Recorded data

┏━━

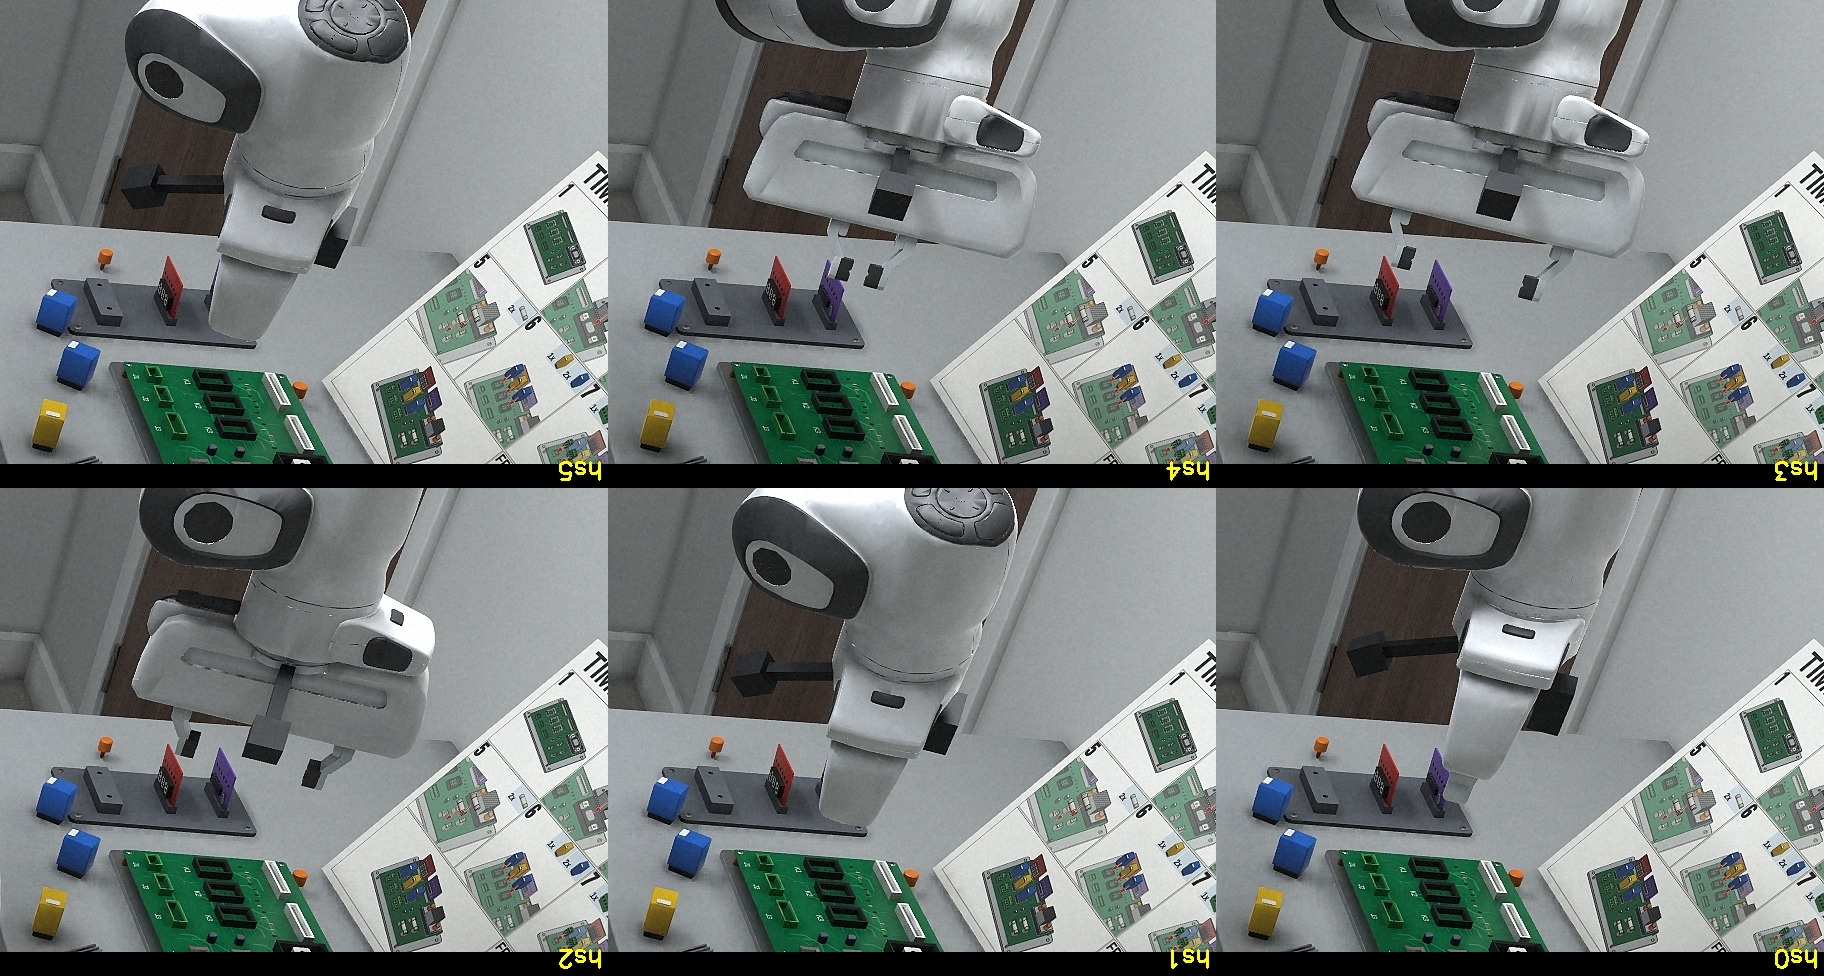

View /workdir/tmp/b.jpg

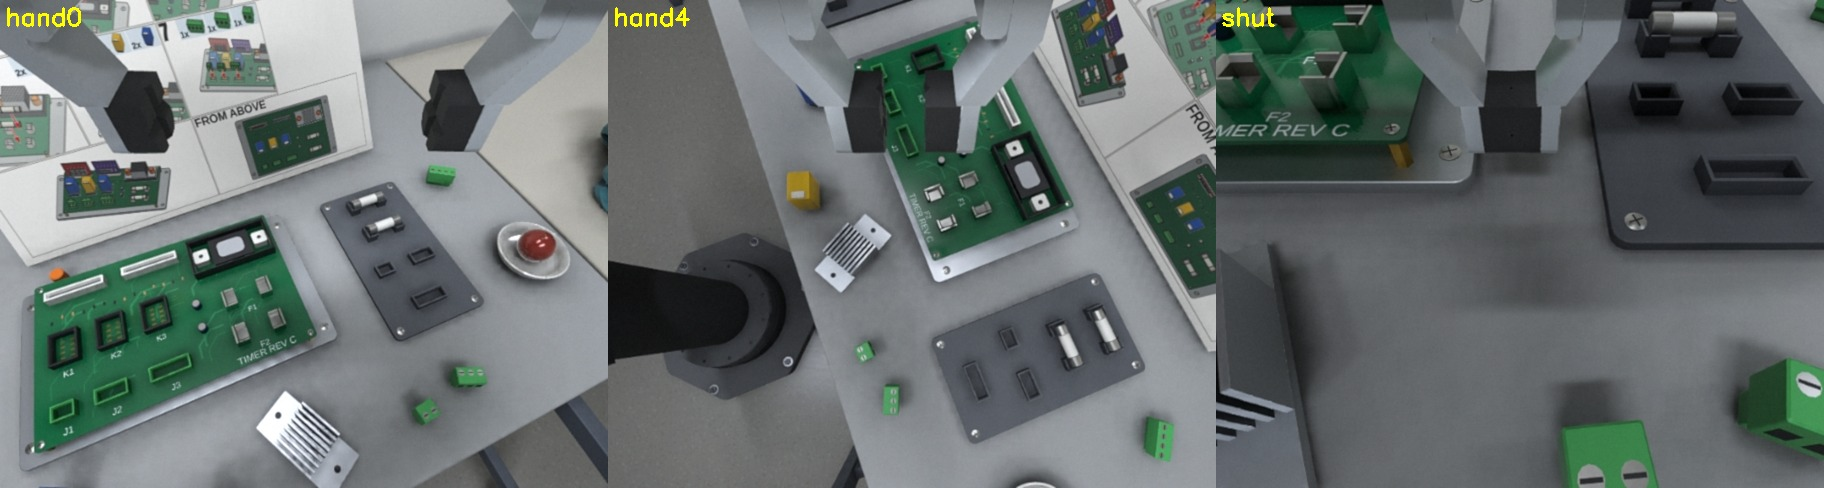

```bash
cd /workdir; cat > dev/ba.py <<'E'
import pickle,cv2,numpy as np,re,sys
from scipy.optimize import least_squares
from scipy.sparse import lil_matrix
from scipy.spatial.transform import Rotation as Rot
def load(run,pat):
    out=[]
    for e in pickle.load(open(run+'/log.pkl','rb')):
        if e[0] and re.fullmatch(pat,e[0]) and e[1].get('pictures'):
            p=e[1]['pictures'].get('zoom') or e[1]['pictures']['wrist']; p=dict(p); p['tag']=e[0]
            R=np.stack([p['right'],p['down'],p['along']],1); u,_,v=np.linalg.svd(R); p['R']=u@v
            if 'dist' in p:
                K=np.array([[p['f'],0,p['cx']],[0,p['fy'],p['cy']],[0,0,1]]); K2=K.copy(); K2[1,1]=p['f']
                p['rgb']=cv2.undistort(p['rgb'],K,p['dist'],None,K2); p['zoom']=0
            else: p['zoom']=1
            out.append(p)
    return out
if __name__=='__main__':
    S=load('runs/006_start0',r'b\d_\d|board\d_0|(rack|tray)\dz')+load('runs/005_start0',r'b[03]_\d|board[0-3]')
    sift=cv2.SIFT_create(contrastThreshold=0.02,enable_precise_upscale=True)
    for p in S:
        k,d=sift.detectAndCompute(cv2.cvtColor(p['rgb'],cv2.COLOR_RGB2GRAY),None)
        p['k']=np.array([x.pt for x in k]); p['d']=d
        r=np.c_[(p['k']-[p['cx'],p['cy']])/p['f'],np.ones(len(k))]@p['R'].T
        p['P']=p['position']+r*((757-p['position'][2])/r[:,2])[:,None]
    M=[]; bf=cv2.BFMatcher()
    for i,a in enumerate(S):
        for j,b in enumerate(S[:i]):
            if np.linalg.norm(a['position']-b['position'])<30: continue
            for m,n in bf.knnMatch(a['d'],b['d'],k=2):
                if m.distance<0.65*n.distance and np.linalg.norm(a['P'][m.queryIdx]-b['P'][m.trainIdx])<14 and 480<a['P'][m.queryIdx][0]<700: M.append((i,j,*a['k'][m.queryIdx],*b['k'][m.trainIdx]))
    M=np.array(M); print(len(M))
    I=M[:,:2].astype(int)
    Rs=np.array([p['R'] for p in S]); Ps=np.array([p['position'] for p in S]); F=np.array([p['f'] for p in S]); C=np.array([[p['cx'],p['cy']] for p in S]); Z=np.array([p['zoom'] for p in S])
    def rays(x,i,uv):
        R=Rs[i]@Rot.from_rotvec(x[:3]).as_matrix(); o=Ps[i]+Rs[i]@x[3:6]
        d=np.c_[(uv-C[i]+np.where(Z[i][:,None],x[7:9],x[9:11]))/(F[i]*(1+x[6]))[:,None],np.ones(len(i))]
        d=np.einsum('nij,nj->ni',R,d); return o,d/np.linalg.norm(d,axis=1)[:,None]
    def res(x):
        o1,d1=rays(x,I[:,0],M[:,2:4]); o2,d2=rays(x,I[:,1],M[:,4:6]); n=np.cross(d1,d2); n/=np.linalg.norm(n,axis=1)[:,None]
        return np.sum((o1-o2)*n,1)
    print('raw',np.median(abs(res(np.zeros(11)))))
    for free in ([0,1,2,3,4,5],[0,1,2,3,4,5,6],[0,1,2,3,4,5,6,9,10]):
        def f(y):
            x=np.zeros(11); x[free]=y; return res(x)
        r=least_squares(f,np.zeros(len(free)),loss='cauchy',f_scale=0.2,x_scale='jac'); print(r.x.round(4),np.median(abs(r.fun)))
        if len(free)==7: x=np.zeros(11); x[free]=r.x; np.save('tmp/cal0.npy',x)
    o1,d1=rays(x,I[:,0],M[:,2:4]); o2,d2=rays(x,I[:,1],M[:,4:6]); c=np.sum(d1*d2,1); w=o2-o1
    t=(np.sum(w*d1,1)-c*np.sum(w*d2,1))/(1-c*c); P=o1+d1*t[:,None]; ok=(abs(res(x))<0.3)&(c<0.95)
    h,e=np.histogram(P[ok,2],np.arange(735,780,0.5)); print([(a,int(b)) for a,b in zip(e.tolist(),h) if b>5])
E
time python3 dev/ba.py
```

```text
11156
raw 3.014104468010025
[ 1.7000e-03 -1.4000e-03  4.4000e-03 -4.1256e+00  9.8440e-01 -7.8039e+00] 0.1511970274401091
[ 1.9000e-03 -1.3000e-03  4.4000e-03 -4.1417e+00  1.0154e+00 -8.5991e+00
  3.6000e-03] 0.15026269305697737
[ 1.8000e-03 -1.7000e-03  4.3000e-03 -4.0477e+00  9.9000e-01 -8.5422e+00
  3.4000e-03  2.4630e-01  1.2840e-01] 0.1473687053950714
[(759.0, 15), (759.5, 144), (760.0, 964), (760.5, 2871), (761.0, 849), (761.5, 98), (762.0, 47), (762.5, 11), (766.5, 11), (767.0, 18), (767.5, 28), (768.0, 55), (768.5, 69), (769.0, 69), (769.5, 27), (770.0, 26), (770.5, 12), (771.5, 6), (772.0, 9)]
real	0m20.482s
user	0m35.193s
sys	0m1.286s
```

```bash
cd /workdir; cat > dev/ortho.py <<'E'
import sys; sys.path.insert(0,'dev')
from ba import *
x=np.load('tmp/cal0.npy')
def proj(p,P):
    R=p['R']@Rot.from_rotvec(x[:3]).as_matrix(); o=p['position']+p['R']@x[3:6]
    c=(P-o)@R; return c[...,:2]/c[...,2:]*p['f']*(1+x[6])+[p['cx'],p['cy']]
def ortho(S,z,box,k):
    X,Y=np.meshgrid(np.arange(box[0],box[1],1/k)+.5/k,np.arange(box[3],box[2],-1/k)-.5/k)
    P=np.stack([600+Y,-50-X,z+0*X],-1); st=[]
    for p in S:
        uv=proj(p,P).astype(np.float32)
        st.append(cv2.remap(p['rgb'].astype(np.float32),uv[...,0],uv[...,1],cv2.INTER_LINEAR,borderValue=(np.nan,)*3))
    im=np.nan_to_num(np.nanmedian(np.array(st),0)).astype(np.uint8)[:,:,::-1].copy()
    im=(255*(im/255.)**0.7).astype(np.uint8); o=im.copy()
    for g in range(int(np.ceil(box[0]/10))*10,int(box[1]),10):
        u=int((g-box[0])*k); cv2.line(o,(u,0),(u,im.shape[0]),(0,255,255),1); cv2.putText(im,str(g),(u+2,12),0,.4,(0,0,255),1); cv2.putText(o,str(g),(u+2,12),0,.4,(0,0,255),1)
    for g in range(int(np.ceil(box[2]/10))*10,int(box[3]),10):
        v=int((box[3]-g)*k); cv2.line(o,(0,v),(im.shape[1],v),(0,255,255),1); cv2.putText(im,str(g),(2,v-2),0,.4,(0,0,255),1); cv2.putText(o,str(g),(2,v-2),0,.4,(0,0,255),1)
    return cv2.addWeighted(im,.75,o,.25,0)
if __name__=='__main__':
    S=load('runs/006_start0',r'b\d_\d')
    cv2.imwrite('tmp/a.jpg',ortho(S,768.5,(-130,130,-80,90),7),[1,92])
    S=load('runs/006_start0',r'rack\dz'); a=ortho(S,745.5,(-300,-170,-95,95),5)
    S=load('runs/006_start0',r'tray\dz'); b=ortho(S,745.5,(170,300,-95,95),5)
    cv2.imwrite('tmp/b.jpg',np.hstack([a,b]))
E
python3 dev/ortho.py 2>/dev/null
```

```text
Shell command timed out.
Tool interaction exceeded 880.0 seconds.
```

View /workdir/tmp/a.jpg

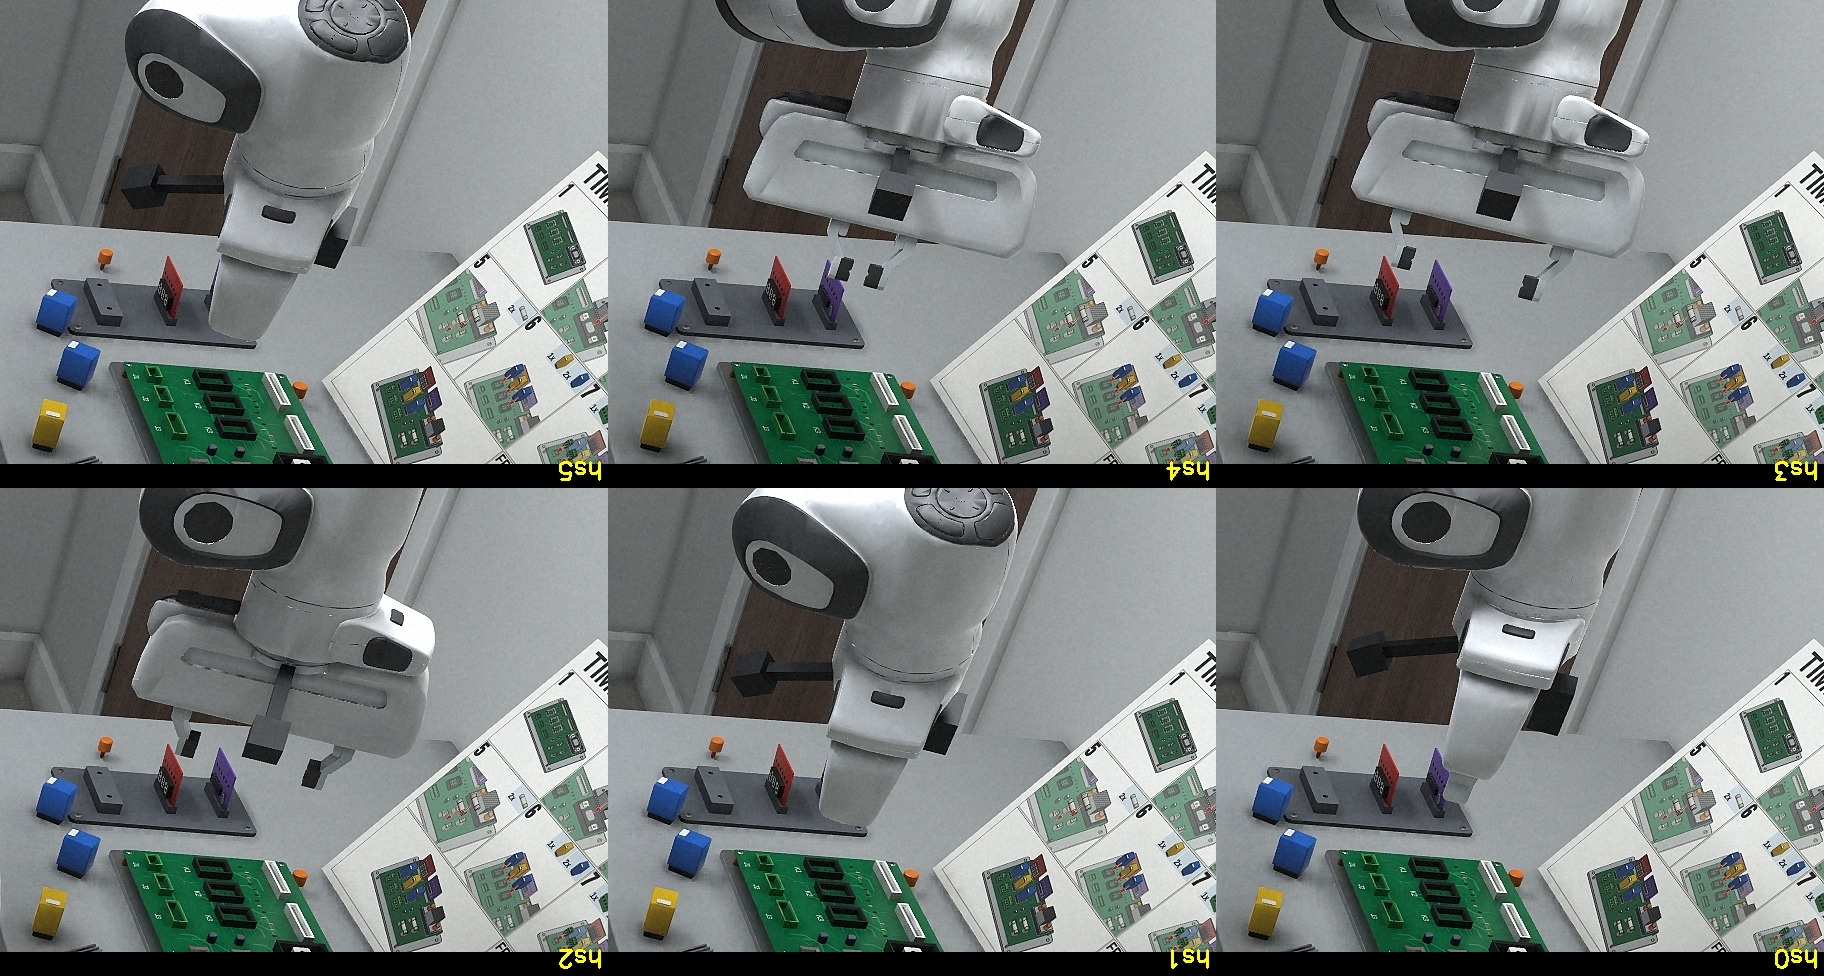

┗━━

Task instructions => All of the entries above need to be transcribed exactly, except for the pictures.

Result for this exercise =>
View /workdir/tmp/b.jpg


```bash
cd /workdir; cat > dev/ba.py <<'E'
import pickle,cv2,numpy as np,re,sys
from scipy.optimize import least_squares
from scipy.sparse import lil_matrix
from scipy.spatial.transform import Rotation as Rot
def load(run,pat):
    out=[]
    for e in pickle.load(open(run+'/log.pkl','rb')):
        if e[0] and re.fullmatch(pat,e[0]) and e[1].get('pictures'):
            p=e[1]['pictures'].get('zoom') or e[1]['pictures']['wrist']; p=dict(p); p['tag']=e[0]
            R=np.stack([p['right'],p['down'],p['along']],1); u,_,v=np.linalg.svd(R); p['R']=u@v
            if 'dist' in p:
                K=np.array([[p['f'],0,p['cx']],[0,p['fy'],p['cy']],[0,0,1]]); K2=K.copy(); K2[1,1]=p['f']
                p['rgb']=cv2.undistort(p['rgb'],K,p['dist'],None,K2); p['zoom']=0
            else: p['zoom']=1
            out.append(p)
    return out
if __name__=='__main__':
    S=load('runs/006_start0',r'b\d_\d|board\d_0|(rack|tray)\dz')+load('runs/005_start0',r'b[03]_\d|board[0-3]')
    sift=cv2.SIFT_create(contrastThreshold=0.02,enable_precise_upscale=True)
    for p in S:
        k,d=sift.detectAndCompute(cv2.cvtColor(p['rgb'],cv2.COLOR_RGB2GRAY),None)
        p['k']=np.array([x.pt for x in k]); p['d']=d
        r=np.c_[(p['k']-[p['cx'],p['cy']])/p['f'],np.ones(len(k))]@p['R'].T
        p['P']=p['position']+r*((757-p['position'][2])/r[:,2])[:,None]
    M=[]; bf=cv2.BFMatcher()
    for i,a in enumerate(S):
        for j,b in enumerate(S[:i]):
            if np.linalg.norm(a['position']-b['position'])<30: continue
            for m,n in bf.knnMatch(a['d'],b['d'],k=2):
                if m.distance<0.65*n.distance and np.linalg.norm(a['P'][m.queryIdx]-b['P'][m.trainIdx])<14 and 480<a['P'][m.queryIdx][0]<700: M.append((i,j,*a['k'][m.queryIdx],*b['k'][m.trainIdx]))
    M=np.array(M); print(len(M))
    I=M[:,:2].astype(int)
    Rs=np.array([p['R'] for p in S]); Ps=np.array([p['position'] for p in S]); F=np.array([p['f'] for p in S]); C=np.array([[p['cx'],p['cy']] for p in S]); Z=np.array([p['zoom'] for p in S])
    def rays(x,i,uv):
        R=Rs[i]@Rot.from_rotvec(x[:3]).as_matrix(); o=Ps[i]+Rs[i]@x[3:6]
        d=np.c_[(uv-C[i]+np.where(Z[i][:,None],x[7:9],x[9:11]))/(F[i]*(1+x[6]))[:,None],np.ones(len(i))]
        d=np.einsum('nij,nj->ni',R,d); return o,d/np.linalg.norm(d,axis=1)[:,None]
    def res(x):
        o1,d1=rays(x,I[:,0],M[:,2:4]); o2,d2=rays(x,I[:,1],M[:,4:6]); n=np.cross(d1,d2); n/=np.linalg.norm(n,axis=1)[:,None]
        return np.sum((o1-o2)*n,1)
    print('raw',np.median(abs(res(np.zeros(11)))))
    for free in ([0,1,2,3,4,5],[0,1,2,3,4,5,6],[0,1,2,3,4,5,6,9,10]):
        def f(y):
            x=np.zeros(11); x[free]=y; return res(x)
        r=least_squares(f,np.zeros(len(free)),loss='cauchy',f_scale=0.2,x_scale='jac'); print(r.x.round(4),np.median(abs(r.fun)))
        if len(free)==7: x=np.zeros(11); x[free]=r.x; np.save('tmp/cal0.npy',x)
    o1,d1=rays(x,I[:,0],M[:,2:4]); o2,d2=rays(x,I[:,1],M[:,4:6]); c=np.sum(d1*d2,1); w=o2-o1
    t=(np.sum(w*d1,1)-c*np.sum(w*d2,1))/(1-c*c); P=o1+d1*t[:,None]; ok=(abs(res(x))<0.3)&(c<0.95)
    h,e=np.histogram(P[ok,2],np.arange(735,780,0.5)); print([(a,int(b)) for a,b in zip(e.tolist(),h) if b>5])
E
time python3 dev/ba.py
```

```text
11156
raw 3.014104468010025
[ 1.7000e-03 -1.4000e-03  4.4000e-03 -4.1256e+00  9.8440e-01 -7.8039e+00] 0.1511970274401091
[ 1.9000e-03 -1.3000e-03  4.4000e-03 -4.1417e+00  1.0154e+00 -8.5991e+00
  3.6000e-03] 0.15026269305697737
[ 1.8000e-03 -1.7000e-03  4.3000e-03 -4.0477e+00  9.9000e-01 -8.5422e+00
  3.4000e-03  2.4630e-01  1.2840e-01] 0.1473687053950714
[(759.0, 15), (759.5, 144), (760.0, 964), (760.5, 2871), (761.0, 849), (761.5, 98), (762.0, 47), (762.5, 11), (766.5, 11), (767.0, 18), (767.5, 28), (768.0, 55), (768.5, 69), (769.0, 69), (769.5, 27), (770.0, 26), (770.5, 12), (771.5, 6), (772.0, 9)]
real	0m20.482s
user	0m35.193s
sys	0m1.286s
```

```bash
cd /workdir; cat > dev/ortho.py <<'E'
import sys; sys.path.insert(0,'dev')
from ba import *
x=np.load('tmp/cal0.npy')
def proj(p,P):
    R=p['R']@Rot.from_rotvec(x[:3]).as_matrix(); o=p['position']+p['R']@x[3:6]
    c=(P-o)@R; return c[...,:2]/c[...,2:]*p['f']*(1+x[6])+[p['cx'],p['cy']]
def ortho(S,z,box,k):
    X,Y=np.meshgrid(np.arange(box[0],box[1],1/k)+.5/k,np.arange(box[3],box[2],-1/k)-.5/k)
    P=np.stack([600+Y,-50-X,z+0*X],-1); st=[]
    for p in S:
        uv=proj(p,P).astype(np.float32)
        st.append(cv2.remap(p['rgb'].astype(np.float32),uv[...,0],uv[...,1],cv2.INTER_LINEAR,borderValue=(np.nan,)*3))
    im=np.nan_to_num(np.nanmedian(np.array(st),0)).astype(np.uint8)[:,:,::-1].copy()
    im=(255*(im/255.)**0.7).astype(np.uint8); o=im.copy()
    for g in range(int(np.ceil(box[0]/10))*10,int(box[1]),10):
        u=int((g-box[0])*k); cv2.line(o,(u,0),(u,im.shape[0]),(0,255,255),1); cv2.putText(im,str(g),(u+2,12),0,.4,(0,0,255),1); cv2.putText(o,str(g),(u+2,12),0,.4,(0,0,255),1)
    for g in range(int(np.ceil(box[2]/10))*10,int(box[3]),10):
        v=int((box[3]-g)*k); cv2.line(o,(0,v),(im.shape[1],v),(0,255,255),1); cv2.putText(im,str(g),(2,v-2),0,.4,(0,0,255),1); cv2.putText(o,str(g),(2,v-2),0,.4,(0,0,255),1)
    return cv2.addWeighted(im,.75,o,.25,0)
if __name__=='__main__':
    S=load('runs/006_start0',r'b\d_\d')
    cv2.imwrite('tmp/a.jpg',ortho(S,768.5,(-130,130,-80,90),7),[1,92])
    S=load('runs/006_start0',r'rack\dz'); a=ortho(S,745.5,(-300,-170,-95,95),5)
    S=load('runs/006_start0',r'tray\dz'); b=ortho(S,745.5,(170,300,-95,95),5)
    cv2.imwrite('tmp/b.jpg',np.hstack([a,b]))
E
python3 dev/ortho.py 2>/dev/null
```

```text
Shell command timed out.
Tool interaction exceeded 880.0 seconds.
```

View /workdir/tmp/a.jpg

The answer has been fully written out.